Speaking on the ‘Inside Sport’ show hosted by Web Daniel every Monday evening, the former KCCA FC and Uganda Cranes player didn’t mince words when criticizing the numerous competitions being organized by FUFA, which he believes are not effectively contributing to the growth and nurturing of young talent.
He expressed his discontent, saying, “The FUFA Drum was initially created to foster player development, but its presence has, instead, had a negative effect on player performance.”
Mujib Kasule cited a previous season where star players like Allan Okello and Rogers Mato from KCCA FC had to travel long distances immediately after a league game to participate in the FUFA Drum.
They then had to return for a league match against Maroons FC, which KCCA FC lost due to player fatigue. He also questioned the logic of including professional footballers in the FUFA Drum, which was originally intended to nurture young talent.
With over 300 academies and numerous schools in Uganda, Mujib wondered why there wasn’t a competition focused on youth development, and why resources were primarily channeled towards the national team.
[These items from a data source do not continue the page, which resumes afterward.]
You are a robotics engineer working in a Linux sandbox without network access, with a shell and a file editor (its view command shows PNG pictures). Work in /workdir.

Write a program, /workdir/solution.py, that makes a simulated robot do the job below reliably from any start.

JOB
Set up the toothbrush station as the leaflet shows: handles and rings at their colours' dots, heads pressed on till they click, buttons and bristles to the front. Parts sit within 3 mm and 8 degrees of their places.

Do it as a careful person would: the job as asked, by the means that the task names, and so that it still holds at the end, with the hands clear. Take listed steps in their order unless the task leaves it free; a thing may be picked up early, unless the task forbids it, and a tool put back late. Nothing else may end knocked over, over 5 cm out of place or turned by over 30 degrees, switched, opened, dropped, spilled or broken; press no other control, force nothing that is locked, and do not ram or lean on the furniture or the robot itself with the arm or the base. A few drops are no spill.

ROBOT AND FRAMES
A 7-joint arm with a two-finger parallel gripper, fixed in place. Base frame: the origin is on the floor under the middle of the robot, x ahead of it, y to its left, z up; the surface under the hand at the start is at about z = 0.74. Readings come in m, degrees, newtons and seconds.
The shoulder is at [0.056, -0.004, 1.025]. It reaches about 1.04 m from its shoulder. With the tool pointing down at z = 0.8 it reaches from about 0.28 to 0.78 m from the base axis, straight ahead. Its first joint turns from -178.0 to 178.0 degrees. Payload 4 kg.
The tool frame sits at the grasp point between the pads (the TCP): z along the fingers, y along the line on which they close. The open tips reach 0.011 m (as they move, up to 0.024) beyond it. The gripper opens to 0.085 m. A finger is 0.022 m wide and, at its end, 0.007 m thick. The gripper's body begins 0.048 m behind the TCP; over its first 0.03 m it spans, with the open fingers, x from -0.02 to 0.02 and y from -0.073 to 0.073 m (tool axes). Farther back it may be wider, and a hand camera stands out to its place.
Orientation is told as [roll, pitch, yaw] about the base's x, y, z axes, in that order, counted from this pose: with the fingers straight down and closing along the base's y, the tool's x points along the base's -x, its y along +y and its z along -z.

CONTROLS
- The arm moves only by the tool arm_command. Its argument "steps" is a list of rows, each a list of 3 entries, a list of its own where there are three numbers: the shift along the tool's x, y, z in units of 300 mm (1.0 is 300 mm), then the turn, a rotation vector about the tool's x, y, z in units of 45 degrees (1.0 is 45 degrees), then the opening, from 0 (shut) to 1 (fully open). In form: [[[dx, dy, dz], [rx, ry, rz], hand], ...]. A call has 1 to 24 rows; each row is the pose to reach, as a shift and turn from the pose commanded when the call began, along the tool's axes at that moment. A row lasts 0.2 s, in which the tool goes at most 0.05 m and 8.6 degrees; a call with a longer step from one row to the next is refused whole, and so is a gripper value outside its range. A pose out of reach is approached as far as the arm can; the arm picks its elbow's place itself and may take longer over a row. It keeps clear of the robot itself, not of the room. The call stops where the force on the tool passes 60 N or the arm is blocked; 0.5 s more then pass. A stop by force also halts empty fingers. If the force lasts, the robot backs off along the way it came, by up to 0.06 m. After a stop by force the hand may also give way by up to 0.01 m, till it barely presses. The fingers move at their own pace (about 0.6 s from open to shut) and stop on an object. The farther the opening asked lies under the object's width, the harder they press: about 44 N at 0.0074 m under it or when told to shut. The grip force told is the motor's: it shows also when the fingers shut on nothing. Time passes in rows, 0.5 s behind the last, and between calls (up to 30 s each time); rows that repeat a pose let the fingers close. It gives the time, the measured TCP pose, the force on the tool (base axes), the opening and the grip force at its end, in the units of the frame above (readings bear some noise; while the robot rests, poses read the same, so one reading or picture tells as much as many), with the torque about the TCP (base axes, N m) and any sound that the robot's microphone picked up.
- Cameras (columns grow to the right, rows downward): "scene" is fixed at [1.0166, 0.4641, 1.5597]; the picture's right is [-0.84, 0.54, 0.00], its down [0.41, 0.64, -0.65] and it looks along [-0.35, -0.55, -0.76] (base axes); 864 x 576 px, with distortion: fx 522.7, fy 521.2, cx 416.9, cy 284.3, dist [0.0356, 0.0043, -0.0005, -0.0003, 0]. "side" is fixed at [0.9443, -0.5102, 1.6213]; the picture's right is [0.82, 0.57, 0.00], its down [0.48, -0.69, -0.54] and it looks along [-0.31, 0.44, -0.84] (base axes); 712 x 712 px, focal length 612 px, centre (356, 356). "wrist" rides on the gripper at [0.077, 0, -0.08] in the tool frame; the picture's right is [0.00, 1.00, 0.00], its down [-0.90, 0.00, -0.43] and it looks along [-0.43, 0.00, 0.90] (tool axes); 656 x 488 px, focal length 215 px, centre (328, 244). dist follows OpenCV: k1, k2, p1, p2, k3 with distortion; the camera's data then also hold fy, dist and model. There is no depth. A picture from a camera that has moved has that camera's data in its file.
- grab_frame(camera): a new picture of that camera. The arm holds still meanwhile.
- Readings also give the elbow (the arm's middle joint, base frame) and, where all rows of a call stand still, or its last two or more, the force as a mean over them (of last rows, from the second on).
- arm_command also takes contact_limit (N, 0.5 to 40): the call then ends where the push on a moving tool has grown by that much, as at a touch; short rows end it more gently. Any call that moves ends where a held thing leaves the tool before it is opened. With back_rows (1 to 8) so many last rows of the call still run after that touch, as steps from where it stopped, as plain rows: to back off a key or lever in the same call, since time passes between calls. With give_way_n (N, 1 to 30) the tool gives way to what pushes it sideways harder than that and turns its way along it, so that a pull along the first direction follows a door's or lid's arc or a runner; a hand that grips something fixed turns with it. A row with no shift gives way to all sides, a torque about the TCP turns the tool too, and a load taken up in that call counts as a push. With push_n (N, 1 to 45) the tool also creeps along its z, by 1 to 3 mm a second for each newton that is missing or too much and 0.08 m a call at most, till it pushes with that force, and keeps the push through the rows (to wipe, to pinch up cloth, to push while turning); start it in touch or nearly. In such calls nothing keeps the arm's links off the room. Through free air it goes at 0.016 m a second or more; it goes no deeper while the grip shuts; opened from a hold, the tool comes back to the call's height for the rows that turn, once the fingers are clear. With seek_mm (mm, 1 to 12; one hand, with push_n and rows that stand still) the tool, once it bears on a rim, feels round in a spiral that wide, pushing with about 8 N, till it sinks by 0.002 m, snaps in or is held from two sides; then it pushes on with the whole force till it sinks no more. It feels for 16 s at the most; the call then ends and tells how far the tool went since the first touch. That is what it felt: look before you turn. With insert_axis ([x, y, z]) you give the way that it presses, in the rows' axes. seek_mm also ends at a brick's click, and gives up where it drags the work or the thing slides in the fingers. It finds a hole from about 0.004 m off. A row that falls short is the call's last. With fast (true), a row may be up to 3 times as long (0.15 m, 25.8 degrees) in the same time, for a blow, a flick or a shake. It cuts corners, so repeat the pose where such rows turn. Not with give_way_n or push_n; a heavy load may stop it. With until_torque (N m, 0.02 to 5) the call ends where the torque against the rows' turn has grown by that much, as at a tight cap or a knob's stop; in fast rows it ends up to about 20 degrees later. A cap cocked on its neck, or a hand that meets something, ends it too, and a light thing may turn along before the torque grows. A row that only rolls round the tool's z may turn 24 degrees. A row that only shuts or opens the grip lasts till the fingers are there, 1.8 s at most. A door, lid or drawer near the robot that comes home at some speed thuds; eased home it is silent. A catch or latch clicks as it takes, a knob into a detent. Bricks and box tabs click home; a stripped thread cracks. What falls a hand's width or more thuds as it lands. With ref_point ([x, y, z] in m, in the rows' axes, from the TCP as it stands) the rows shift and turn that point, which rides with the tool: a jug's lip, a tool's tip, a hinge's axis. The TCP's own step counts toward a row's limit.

“Our obsession with AFCON has led to channeling all our resources into the Uganda Cranes. When all resources are concentrated there, it means other football structures suffer. The Premier League and lower leagues are suffering because we’ve overemphasized the national team. Our league should be the flagship of Ugandan football, but we’ve made the national team our top priority.”
Mujib suggested that the decline in the Uganda Cranes’ performance and the decreasing number of supporters in stadiums were consequences of FUFA’s lack of investment in the national leagues.
Responding to Mujib’s criticism, Ronnie Kalema, a FUFA Exco Member who was also part of the show, explained that the FUFA Drum was designed to celebrate Ugandan ancestry, which is why it allowed every player to participate in the tournament. Kalema also mentioned that there were tournaments specifically aimed at nurturing talent, such as the Odilo tournament.
As a side note, it’s worth mentioning that the coaching role for the Uganda Cranes is currently vacant, and applications from interested candidates are being accepted.